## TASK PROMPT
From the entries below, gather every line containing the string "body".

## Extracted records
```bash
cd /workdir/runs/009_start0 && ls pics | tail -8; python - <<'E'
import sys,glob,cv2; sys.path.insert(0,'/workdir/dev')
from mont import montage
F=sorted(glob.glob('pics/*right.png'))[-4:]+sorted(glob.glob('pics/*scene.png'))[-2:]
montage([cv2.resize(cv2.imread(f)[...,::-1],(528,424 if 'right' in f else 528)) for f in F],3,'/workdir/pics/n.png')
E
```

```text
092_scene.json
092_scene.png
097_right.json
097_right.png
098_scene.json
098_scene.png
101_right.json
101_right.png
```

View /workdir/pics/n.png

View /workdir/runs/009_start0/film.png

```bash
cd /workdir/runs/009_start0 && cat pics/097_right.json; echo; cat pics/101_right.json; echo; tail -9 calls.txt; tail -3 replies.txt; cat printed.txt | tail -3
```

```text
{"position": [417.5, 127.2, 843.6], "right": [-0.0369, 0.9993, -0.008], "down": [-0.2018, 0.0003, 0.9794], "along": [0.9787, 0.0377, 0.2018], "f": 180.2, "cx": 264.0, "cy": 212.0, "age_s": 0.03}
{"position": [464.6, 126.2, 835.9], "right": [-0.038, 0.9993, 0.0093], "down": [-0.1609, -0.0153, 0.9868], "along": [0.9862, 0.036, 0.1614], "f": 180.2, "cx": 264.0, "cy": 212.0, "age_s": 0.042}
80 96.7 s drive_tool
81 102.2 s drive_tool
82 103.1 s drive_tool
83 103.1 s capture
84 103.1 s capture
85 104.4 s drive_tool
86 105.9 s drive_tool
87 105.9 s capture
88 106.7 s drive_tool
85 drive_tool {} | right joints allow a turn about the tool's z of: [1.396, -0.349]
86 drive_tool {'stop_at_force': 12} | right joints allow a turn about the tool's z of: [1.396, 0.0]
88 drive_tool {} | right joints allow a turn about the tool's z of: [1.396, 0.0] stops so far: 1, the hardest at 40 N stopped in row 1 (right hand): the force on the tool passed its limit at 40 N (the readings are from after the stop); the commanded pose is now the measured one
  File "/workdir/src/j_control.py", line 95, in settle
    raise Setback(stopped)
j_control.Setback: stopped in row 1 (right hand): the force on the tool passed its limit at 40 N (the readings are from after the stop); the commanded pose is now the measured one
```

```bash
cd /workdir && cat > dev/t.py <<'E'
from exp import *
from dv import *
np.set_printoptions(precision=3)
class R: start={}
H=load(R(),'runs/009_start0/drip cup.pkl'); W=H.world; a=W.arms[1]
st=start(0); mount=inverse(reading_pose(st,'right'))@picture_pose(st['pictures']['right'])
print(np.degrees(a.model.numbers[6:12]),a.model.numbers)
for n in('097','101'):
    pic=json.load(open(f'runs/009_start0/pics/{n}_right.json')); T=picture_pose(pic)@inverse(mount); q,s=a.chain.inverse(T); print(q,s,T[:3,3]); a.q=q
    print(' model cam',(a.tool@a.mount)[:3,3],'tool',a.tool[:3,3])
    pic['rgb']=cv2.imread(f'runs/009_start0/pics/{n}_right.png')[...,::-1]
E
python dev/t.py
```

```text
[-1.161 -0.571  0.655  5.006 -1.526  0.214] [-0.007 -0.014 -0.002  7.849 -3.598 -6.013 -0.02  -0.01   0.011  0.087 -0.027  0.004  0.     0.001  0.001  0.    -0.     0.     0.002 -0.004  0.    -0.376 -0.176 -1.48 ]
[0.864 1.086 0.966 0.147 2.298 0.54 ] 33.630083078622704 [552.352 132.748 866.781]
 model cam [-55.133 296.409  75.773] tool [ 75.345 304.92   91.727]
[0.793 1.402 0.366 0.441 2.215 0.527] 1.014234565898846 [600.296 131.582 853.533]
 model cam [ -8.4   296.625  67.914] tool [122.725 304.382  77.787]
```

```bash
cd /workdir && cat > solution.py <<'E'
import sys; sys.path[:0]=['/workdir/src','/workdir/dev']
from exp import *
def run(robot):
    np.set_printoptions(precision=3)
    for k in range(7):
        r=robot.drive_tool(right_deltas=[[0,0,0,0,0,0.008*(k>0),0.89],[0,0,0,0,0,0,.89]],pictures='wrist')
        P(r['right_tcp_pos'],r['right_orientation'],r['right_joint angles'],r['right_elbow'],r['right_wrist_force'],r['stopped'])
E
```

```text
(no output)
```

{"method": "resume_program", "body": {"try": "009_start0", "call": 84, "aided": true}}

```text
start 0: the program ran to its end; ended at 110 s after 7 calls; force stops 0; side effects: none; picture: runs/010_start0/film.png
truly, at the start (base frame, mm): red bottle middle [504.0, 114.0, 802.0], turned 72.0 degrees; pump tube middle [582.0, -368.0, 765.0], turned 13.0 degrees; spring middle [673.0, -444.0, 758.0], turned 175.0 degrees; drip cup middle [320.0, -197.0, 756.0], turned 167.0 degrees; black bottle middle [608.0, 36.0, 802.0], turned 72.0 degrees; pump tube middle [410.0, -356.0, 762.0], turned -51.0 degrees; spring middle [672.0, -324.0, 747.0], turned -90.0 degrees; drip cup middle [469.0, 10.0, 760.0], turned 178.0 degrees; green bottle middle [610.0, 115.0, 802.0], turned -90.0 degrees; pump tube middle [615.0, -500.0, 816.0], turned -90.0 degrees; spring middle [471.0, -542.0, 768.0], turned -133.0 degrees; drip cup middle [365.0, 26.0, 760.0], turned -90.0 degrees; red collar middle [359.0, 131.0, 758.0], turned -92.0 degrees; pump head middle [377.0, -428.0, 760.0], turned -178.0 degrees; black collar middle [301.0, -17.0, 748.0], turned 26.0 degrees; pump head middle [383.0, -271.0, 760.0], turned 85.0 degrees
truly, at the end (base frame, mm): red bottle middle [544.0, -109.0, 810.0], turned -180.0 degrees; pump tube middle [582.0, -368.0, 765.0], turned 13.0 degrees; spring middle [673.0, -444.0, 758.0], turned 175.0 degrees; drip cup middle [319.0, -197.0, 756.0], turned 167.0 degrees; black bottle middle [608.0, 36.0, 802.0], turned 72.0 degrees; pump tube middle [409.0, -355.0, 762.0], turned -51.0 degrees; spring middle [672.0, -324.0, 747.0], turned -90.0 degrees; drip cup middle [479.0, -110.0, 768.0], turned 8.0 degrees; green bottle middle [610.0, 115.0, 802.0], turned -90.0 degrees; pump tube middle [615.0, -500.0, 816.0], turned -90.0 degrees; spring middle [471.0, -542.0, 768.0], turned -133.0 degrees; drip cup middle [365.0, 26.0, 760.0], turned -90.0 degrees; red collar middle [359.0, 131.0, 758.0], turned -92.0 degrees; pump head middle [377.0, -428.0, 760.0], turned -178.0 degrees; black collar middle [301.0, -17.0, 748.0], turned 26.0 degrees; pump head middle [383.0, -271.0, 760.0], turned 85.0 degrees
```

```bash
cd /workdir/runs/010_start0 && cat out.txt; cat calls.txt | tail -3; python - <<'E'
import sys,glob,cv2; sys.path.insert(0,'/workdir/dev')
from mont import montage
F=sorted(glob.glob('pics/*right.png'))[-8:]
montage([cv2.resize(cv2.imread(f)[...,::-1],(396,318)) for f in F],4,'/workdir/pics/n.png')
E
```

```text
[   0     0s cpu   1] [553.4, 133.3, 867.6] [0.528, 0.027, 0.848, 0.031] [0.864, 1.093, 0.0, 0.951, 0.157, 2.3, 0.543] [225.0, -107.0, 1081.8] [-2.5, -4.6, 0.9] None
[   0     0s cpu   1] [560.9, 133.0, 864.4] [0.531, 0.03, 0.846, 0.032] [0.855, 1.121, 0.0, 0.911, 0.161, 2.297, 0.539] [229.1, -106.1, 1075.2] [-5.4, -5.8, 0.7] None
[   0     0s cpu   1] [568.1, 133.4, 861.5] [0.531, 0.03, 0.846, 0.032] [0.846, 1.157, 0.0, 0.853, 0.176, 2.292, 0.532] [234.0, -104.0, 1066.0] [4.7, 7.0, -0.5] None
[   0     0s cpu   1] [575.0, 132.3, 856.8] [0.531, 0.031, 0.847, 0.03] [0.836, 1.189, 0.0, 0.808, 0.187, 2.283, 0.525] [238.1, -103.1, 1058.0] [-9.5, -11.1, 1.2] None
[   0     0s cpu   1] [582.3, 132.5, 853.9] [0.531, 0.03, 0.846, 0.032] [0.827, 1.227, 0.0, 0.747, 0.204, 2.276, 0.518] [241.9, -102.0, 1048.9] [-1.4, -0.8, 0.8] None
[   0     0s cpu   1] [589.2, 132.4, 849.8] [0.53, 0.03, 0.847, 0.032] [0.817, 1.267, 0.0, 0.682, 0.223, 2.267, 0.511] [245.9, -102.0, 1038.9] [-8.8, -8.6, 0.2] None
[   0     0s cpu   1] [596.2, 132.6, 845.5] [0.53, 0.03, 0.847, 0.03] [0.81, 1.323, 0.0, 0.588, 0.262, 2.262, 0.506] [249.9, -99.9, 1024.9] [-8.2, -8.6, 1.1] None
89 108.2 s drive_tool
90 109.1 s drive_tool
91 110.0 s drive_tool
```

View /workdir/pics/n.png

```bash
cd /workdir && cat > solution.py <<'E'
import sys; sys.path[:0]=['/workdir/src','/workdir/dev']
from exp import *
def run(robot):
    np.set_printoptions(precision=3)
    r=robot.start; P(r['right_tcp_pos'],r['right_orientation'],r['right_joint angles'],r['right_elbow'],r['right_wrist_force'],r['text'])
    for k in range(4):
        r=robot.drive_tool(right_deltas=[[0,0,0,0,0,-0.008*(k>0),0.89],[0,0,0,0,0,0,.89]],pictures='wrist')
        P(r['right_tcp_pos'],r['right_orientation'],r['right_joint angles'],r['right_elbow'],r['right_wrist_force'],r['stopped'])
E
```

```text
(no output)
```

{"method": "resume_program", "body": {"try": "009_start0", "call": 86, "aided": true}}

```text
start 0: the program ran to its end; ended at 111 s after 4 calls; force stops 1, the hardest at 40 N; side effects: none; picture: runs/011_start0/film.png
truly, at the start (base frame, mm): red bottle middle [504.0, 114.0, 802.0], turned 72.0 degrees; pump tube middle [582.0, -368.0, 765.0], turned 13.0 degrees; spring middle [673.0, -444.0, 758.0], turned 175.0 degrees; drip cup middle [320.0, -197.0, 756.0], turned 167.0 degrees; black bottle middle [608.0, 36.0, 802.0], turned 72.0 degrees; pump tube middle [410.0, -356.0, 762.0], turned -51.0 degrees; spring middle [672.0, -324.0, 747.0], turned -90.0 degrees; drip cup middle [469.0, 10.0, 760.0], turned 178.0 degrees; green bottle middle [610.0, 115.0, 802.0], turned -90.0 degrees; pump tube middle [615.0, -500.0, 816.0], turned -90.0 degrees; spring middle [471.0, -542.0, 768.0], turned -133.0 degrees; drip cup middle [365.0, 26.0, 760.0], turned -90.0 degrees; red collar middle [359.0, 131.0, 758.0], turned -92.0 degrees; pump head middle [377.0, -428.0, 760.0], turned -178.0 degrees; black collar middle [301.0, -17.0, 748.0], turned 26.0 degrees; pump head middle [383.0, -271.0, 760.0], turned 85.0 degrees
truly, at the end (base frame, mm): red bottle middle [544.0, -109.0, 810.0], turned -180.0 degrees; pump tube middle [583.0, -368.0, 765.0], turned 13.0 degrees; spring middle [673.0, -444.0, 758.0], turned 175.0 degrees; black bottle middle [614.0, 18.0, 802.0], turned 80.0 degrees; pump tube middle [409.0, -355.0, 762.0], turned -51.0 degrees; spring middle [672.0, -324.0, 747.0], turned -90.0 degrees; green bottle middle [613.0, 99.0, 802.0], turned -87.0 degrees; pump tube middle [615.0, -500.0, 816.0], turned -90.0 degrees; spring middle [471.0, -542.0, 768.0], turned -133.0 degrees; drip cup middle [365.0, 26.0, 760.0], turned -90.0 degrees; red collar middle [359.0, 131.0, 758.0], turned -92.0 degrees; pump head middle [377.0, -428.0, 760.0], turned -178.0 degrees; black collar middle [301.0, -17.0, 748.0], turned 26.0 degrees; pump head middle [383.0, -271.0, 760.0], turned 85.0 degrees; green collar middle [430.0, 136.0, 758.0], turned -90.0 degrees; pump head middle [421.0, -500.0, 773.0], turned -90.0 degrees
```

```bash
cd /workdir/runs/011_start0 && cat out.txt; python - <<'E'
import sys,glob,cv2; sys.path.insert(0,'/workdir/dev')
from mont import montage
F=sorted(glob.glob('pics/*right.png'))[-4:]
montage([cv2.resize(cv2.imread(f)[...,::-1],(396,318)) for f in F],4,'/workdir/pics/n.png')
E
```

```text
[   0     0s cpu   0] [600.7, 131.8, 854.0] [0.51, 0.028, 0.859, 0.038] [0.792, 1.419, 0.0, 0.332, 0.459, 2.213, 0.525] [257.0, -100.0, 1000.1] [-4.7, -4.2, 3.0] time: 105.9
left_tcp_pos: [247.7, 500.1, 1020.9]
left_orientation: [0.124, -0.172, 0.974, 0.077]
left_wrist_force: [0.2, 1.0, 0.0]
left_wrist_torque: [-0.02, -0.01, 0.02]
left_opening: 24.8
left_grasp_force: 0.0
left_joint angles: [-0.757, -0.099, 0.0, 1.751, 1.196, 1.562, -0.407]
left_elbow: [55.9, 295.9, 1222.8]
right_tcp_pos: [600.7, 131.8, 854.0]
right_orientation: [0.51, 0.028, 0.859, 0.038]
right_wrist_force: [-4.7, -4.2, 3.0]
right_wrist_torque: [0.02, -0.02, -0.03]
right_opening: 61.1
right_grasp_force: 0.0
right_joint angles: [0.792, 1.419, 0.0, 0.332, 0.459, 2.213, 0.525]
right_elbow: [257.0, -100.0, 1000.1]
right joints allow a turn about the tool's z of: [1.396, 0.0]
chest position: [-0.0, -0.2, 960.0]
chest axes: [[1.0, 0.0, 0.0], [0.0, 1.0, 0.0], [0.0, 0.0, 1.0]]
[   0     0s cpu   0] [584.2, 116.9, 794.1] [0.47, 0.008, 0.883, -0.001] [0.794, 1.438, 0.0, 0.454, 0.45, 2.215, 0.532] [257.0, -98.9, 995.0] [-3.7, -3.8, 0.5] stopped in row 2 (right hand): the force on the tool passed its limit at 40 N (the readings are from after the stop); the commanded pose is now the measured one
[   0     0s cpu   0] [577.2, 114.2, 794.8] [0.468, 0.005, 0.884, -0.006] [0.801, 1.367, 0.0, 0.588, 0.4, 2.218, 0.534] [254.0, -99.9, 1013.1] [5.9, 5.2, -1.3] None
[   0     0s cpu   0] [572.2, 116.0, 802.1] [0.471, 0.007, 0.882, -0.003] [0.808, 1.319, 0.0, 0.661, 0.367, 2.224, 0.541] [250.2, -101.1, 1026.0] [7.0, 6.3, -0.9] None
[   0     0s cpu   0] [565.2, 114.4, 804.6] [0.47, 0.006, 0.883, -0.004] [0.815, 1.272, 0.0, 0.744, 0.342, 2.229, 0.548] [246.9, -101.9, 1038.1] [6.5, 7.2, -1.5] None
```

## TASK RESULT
{"method": "resume_program", "body": {"try": "009_start0", "call": 84, "aided": true}}
{"method": "resume_program", "body": {"try": "009_start0", "call": 86, "aided": true}}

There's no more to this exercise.